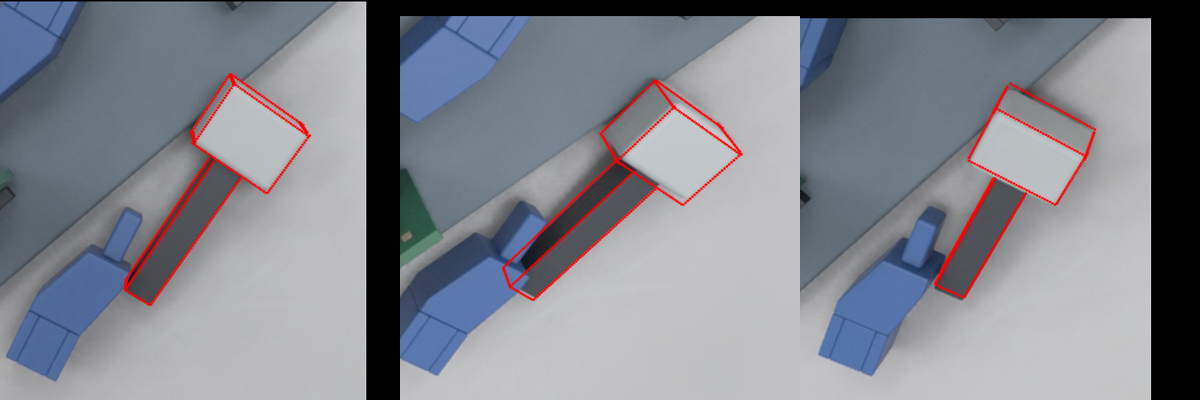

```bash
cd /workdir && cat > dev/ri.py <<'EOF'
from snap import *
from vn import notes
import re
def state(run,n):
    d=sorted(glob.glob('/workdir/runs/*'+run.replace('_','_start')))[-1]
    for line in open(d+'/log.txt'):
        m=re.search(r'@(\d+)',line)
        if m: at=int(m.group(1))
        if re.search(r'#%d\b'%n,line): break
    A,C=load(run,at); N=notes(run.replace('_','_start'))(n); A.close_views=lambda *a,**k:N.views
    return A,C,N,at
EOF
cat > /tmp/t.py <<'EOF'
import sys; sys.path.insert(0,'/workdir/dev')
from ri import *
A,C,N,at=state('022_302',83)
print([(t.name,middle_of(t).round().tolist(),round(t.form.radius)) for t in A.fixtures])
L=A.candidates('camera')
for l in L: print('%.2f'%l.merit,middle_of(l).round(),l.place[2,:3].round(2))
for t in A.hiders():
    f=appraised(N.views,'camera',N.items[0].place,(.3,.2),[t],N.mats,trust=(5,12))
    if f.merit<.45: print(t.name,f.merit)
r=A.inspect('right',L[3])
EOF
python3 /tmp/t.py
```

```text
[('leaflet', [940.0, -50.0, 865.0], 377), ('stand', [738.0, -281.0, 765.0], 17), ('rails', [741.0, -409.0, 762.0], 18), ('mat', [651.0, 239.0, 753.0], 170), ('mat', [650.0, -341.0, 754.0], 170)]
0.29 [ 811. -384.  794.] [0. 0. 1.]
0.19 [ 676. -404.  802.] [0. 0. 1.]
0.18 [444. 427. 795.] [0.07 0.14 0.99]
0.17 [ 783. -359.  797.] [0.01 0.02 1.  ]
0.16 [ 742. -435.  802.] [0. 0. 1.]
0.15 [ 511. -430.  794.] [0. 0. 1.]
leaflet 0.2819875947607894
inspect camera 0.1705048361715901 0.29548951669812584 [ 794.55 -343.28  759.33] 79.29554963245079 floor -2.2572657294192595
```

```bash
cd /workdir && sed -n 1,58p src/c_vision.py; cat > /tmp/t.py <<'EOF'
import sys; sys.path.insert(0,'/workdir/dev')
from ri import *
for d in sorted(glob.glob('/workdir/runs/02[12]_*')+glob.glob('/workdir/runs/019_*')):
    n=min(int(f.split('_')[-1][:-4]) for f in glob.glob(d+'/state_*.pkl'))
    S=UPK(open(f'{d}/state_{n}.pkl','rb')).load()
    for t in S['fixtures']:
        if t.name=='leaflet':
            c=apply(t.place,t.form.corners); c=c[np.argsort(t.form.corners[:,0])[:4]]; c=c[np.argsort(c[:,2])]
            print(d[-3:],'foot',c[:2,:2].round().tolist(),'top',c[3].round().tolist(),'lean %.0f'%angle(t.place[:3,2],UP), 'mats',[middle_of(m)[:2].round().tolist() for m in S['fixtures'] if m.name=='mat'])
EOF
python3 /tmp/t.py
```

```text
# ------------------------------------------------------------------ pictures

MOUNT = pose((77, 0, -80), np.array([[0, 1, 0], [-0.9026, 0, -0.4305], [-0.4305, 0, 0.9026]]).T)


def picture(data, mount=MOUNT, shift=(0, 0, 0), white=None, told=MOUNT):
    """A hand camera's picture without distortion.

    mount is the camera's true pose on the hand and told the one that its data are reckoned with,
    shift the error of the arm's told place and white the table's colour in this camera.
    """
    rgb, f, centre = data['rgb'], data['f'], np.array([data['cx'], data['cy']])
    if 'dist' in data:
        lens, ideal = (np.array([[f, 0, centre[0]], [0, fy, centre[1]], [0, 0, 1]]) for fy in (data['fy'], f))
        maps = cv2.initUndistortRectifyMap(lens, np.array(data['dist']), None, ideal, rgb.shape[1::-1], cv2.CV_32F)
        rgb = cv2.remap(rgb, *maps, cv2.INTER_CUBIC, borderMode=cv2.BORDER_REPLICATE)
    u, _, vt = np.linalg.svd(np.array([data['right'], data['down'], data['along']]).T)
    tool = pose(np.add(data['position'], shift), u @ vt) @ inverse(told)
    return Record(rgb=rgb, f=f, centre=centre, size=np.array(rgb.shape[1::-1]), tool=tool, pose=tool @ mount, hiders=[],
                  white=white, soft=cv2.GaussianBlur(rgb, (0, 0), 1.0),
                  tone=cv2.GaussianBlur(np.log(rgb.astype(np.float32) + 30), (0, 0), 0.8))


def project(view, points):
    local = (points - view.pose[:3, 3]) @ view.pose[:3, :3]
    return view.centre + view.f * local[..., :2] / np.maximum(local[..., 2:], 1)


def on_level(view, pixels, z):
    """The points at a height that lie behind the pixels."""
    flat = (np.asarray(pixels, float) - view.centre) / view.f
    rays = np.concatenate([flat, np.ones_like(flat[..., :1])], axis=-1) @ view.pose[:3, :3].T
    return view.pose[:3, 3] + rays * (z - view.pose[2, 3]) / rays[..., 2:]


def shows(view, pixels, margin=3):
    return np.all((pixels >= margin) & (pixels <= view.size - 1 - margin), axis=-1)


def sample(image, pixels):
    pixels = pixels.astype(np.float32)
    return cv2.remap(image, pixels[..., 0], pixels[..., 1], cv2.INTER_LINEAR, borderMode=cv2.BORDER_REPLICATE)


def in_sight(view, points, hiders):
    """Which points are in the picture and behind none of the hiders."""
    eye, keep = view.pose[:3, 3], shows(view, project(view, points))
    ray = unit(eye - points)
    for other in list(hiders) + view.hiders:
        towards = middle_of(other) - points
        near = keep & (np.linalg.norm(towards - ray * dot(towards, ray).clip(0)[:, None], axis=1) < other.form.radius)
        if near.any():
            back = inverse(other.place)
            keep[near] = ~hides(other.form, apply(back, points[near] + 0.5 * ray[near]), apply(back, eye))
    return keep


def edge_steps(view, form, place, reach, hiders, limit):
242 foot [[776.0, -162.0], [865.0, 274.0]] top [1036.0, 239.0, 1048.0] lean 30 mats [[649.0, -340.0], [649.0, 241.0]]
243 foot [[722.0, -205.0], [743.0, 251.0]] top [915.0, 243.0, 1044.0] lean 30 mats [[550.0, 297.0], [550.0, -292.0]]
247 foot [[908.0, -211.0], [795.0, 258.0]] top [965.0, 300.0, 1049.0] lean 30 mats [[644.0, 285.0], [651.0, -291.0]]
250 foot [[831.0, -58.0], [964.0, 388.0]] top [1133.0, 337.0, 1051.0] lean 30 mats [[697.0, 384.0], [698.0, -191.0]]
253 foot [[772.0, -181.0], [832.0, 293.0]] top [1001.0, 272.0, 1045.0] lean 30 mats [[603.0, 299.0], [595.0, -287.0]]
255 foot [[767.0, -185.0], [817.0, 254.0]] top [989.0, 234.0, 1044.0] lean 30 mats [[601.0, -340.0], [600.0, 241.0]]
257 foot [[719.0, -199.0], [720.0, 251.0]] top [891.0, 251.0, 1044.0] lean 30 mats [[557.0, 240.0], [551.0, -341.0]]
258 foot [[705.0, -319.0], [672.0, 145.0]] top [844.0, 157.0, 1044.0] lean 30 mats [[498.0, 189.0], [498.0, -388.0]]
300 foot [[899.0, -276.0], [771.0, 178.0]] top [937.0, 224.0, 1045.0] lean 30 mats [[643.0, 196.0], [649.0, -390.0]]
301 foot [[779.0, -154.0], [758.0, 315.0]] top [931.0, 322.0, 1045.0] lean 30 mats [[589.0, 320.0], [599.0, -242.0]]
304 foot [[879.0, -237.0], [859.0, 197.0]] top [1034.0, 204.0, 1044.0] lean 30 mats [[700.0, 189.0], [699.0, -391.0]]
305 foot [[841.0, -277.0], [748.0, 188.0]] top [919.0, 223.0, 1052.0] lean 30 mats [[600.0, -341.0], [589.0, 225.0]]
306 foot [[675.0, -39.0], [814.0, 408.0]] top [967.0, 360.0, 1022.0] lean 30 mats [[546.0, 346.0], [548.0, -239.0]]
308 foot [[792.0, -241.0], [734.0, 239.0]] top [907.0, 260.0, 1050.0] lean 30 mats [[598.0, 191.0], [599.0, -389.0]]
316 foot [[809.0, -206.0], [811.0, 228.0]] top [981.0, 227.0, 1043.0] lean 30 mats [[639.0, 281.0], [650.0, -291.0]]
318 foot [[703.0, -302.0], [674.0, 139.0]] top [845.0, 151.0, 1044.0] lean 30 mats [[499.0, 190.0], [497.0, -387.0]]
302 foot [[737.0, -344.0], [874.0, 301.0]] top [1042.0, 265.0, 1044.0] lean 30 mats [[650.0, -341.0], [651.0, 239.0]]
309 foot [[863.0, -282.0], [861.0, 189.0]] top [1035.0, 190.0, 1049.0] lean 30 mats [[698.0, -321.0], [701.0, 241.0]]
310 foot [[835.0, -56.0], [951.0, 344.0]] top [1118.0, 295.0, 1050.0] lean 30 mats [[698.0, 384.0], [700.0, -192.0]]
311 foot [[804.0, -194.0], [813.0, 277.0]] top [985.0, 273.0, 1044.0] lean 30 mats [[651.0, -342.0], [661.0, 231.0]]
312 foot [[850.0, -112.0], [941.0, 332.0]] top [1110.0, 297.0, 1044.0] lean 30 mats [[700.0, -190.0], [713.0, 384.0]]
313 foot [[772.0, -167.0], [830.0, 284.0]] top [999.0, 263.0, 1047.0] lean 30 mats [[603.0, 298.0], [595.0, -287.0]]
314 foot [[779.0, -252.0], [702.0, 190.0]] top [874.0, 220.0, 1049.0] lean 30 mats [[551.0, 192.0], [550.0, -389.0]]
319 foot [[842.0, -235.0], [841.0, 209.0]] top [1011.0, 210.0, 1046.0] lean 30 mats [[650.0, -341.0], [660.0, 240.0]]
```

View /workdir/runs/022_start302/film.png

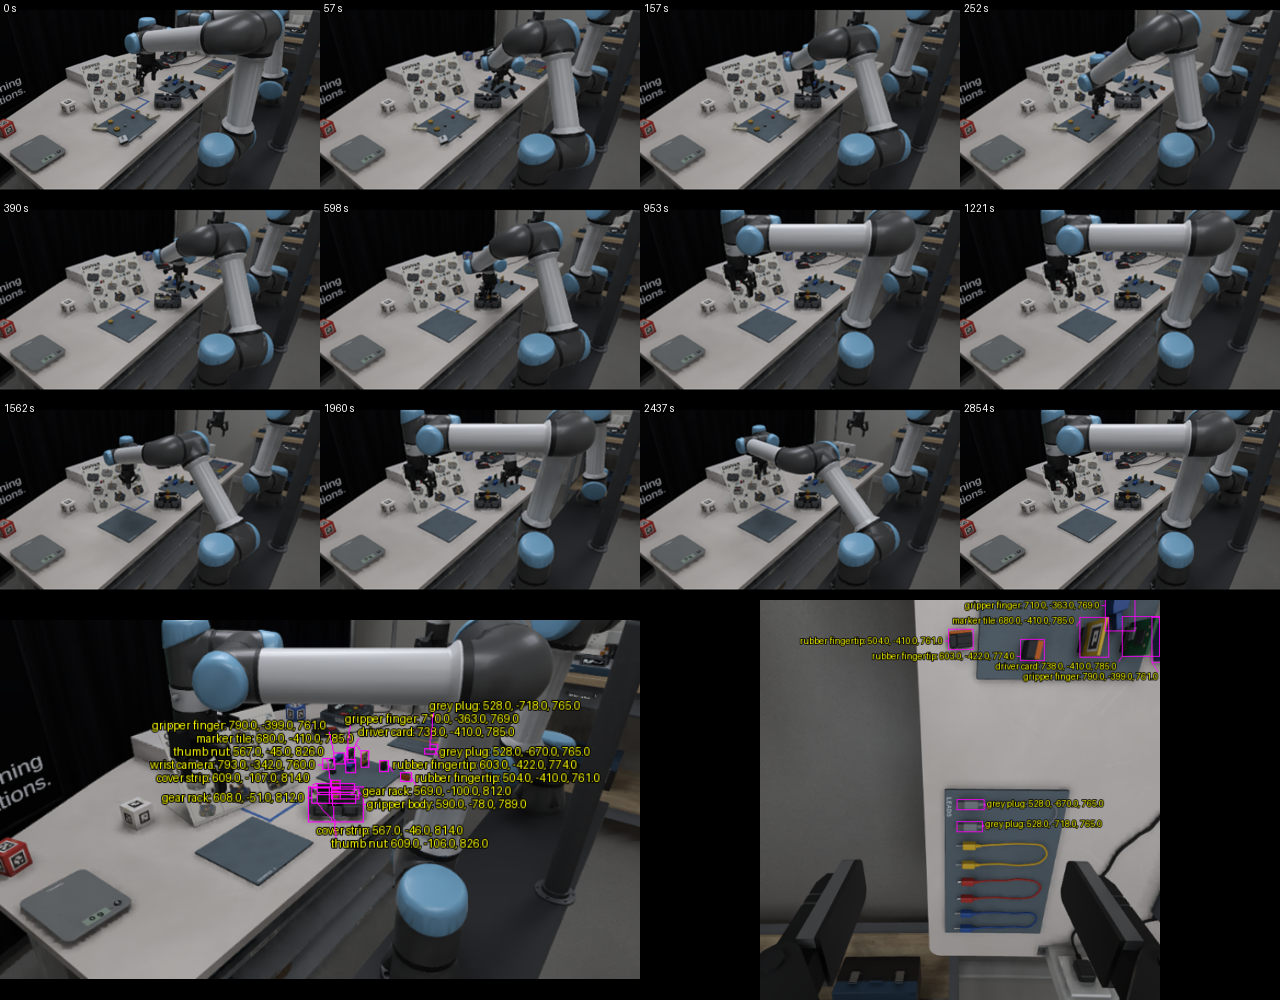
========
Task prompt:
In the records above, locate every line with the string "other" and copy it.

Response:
    for other in list(hiders) + view.hiders:
        towards = middle_of(other) - points
        near = keep & (np.linalg.norm(towards - ray * dot(towards, ray).clip(0)[:, None], axis=1) < other.form.radius)
            back = inverse(other.place)
            keep[near] = ~hides(other.form, apply(back, points[near] + 0.5 * ray[near]), apply(back, eye))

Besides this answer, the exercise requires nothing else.